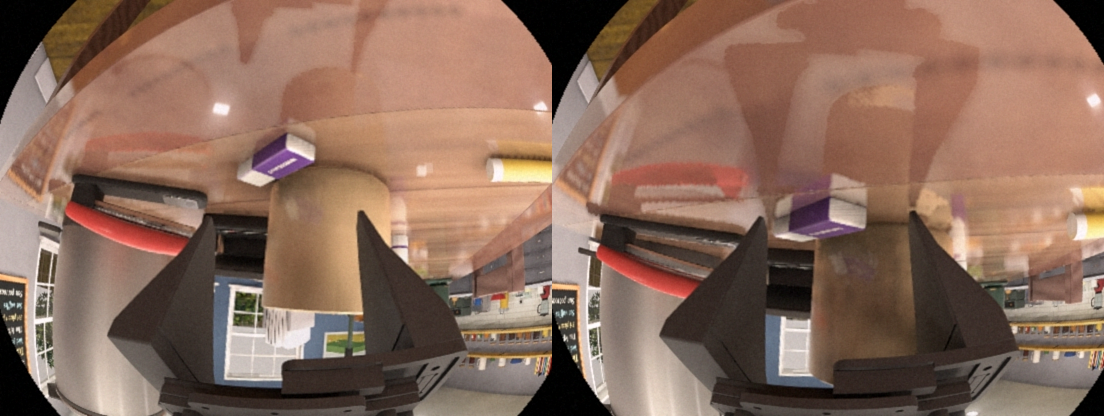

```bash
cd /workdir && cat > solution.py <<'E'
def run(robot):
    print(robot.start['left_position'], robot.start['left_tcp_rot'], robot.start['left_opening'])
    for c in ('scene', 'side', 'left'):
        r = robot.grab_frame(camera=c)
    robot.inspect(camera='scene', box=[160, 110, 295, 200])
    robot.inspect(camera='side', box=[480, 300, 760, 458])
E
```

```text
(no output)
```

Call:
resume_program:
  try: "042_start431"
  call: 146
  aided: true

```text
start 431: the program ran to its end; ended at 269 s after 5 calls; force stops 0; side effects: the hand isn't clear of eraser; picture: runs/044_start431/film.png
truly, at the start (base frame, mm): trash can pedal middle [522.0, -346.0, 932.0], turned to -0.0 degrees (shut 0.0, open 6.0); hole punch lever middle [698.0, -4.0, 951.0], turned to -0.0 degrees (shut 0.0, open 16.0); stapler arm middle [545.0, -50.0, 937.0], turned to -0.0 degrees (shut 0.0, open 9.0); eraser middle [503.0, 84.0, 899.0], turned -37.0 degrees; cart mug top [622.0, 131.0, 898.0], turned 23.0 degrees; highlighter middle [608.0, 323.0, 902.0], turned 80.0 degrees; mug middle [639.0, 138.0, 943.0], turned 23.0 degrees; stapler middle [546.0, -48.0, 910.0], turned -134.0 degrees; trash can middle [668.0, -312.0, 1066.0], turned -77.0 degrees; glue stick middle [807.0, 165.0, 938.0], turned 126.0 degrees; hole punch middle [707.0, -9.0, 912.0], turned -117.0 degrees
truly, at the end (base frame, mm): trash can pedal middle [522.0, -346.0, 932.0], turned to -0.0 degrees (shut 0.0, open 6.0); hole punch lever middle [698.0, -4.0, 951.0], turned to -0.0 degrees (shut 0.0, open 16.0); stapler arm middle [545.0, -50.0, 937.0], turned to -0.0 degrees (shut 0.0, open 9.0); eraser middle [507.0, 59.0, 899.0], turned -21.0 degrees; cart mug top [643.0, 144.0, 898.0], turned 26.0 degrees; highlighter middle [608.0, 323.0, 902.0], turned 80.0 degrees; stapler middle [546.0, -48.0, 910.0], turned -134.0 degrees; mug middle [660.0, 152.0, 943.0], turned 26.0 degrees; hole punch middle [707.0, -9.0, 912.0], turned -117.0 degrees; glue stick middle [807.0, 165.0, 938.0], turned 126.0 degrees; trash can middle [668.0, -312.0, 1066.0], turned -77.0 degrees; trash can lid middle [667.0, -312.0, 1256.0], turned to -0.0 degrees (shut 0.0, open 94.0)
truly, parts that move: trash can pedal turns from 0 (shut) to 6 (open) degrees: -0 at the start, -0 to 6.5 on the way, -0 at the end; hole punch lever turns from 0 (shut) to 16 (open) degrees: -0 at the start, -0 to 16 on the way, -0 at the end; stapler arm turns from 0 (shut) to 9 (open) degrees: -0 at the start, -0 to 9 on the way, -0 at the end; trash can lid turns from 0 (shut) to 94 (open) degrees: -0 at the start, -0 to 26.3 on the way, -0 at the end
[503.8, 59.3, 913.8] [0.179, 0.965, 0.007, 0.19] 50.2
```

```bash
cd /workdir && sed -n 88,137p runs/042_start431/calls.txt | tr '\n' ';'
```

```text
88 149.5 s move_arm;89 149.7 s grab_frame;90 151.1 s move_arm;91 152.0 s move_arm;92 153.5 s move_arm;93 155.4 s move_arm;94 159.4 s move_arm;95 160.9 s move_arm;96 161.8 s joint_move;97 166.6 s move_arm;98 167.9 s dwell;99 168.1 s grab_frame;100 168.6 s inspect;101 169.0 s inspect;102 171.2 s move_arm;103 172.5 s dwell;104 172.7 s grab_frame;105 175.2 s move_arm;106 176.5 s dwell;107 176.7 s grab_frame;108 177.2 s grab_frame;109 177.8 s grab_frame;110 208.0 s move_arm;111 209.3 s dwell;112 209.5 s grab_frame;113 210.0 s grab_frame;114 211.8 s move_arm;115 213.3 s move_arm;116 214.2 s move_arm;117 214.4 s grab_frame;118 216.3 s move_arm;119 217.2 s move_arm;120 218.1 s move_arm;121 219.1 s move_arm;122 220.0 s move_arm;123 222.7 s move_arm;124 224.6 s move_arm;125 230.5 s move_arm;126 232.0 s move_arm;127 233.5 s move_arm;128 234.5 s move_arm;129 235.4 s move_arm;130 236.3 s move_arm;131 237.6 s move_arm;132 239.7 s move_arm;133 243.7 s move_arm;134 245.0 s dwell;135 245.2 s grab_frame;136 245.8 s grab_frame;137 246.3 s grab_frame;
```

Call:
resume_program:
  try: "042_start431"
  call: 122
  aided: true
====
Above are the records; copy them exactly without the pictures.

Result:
```bash
cd /workdir && cat > solution.py <<'E'
def run(robot):
    print(robot.start['left_position'], robot.start['left_tcp_rot'], robot.start['left_opening'])
    for c in ('scene', 'side', 'left'):
        r = robot.grab_frame(camera=c)
    robot.inspect(camera='scene', box=[160, 110, 295, 200])
    robot.inspect(camera='side', box=[480, 300, 760, 458])
E
```

```text
(no output)
```

Call:
resume_program:
  try: "042_start431"
  call: 146
  aided: true

```text
start 431: the program ran to its end; ended at 269 s after 5 calls; force stops 0; side effects: the hand isn't clear of eraser; picture: runs/044_start431/film.png
truly, at the start (base frame, mm): trash can pedal middle [522.0, -346.0, 932.0], turned to -0.0 degrees (shut 0.0, open 6.0); hole punch lever middle [698.0, -4.0, 951.0], turned to -0.0 degrees (shut 0.0, open 16.0); stapler arm middle [545.0, -50.0, 937.0], turned to -0.0 degrees (shut 0.0, open 9.0); eraser middle [503.0, 84.0, 899.0], turned -37.0 degrees; cart mug top [622.0, 131.0, 898.0], turned 23.0 degrees; highlighter middle [608.0, 323.0, 902.0], turned 80.0 degrees; mug middle [639.0, 138.0, 943.0], turned 23.0 degrees; stapler middle [546.0, -48.0, 910.0], turned -134.0 degrees; trash can middle [668.0, -312.0, 1066.0], turned -77.0 degrees; glue stick middle [807.0, 165.0, 938.0], turned 126.0 degrees; hole punch middle [707.0, -9.0, 912.0], turned -117.0 degrees
truly, at the end (base frame, mm): trash can pedal middle [522.0, -346.0, 932.0], turned to -0.0 degrees (shut 0.0, open 6.0); hole punch lever middle [698.0, -4.0, 951.0], turned to -0.0 degrees (shut 0.0, open 16.0); stapler arm middle [545.0, -50.0, 937.0], turned to -0.0 degrees (shut 0.0, open 9.0); eraser middle [507.0, 59.0, 899.0], turned -21.0 degrees; cart mug top [643.0, 144.0, 898.0], turned 26.0 degrees; highlighter middle [608.0, 323.0, 902.0], turned 80.0 degrees; stapler middle [546.0, -48.0, 910.0], turned -134.0 degrees; mug middle [660.0, 152.0, 943.0], turned 26.0 degrees; hole punch middle [707.0, -9.0, 912.0], turned -117.0 degrees; glue stick middle [807.0, 165.0, 938.0], turned 126.0 degrees; trash can middle [668.0, -312.0, 1066.0], turned -77.0 degrees; trash can lid middle [667.0, -312.0, 1256.0], turned to -0.0 degrees (shut 0.0, open 94.0)
truly, parts that move: trash can pedal turns from 0 (shut) to 6 (open) degrees: -0 at the start, -0 to 6.5 on the way, -0 at the end; hole punch lever turns from 0 (shut) to 16 (open) degrees: -0 at the start, -0 to 16 on the way, -0 at the end; stapler arm turns from 0 (shut) to 9 (open) degrees: -0 at the start, -0 to 9 on the way, -0 at the end; trash can lid turns from 0 (shut) to 94 (open) degrees: -0 at the start, -0 to 26.3 on the way, -0 at the end
[503.8, 59.3, 913.8] [0.179, 0.965, 0.007, 0.19] 50.2
```

```bash
cd /workdir && sed -n 88,137p runs/042_start431/calls.txt | tr '\n' ';'
```

```text
88 149.5 s move_arm;89 149.7 s grab_frame;90 151.1 s move_arm;91 152.0 s move_arm;92 153.5 s move_arm;93 155.4 s move_arm;94 159.4 s move_arm;95 160.9 s move_arm;96 161.8 s joint_move;97 166.6 s move_arm;98 167.9 s dwell;99 168.1 s grab_frame;100 168.6 s inspect;101 169.0 s inspect;102 171.2 s move_arm;103 172.5 s dwell;104 172.7 s grab_frame;105 175.2 s move_arm;106 176.5 s dwell;107 176.7 s grab_frame;108 177.2 s grab_frame;109 177.8 s grab_frame;110 208.0 s move_arm;111 209.3 s dwell;112 209.5 s grab_frame;113 210.0 s grab_frame;114 211.8 s move_arm;115 213.3 s move_arm;116 214.2 s move_arm;117 214.4 s grab_frame;118 216.3 s move_arm;119 217.2 s move_arm;120 218.1 s move_arm;121 219.1 s move_arm;122 220.0 s move_arm;123 222.7 s move_arm;124 224.6 s move_arm;125 230.5 s move_arm;126 232.0 s move_arm;127 233.5 s move_arm;128 234.5 s move_arm;129 235.4 s move_arm;130 236.3 s move_arm;131 237.6 s move_arm;132 239.7 s move_arm;133 243.7 s move_arm;134 245.0 s dwell;135 245.2 s grab_frame;136 245.8 s grab_frame;137 246.3 s grab_frame;
```

Call:
resume_program:
  try: "042_start431"
  call: 122
  aided: true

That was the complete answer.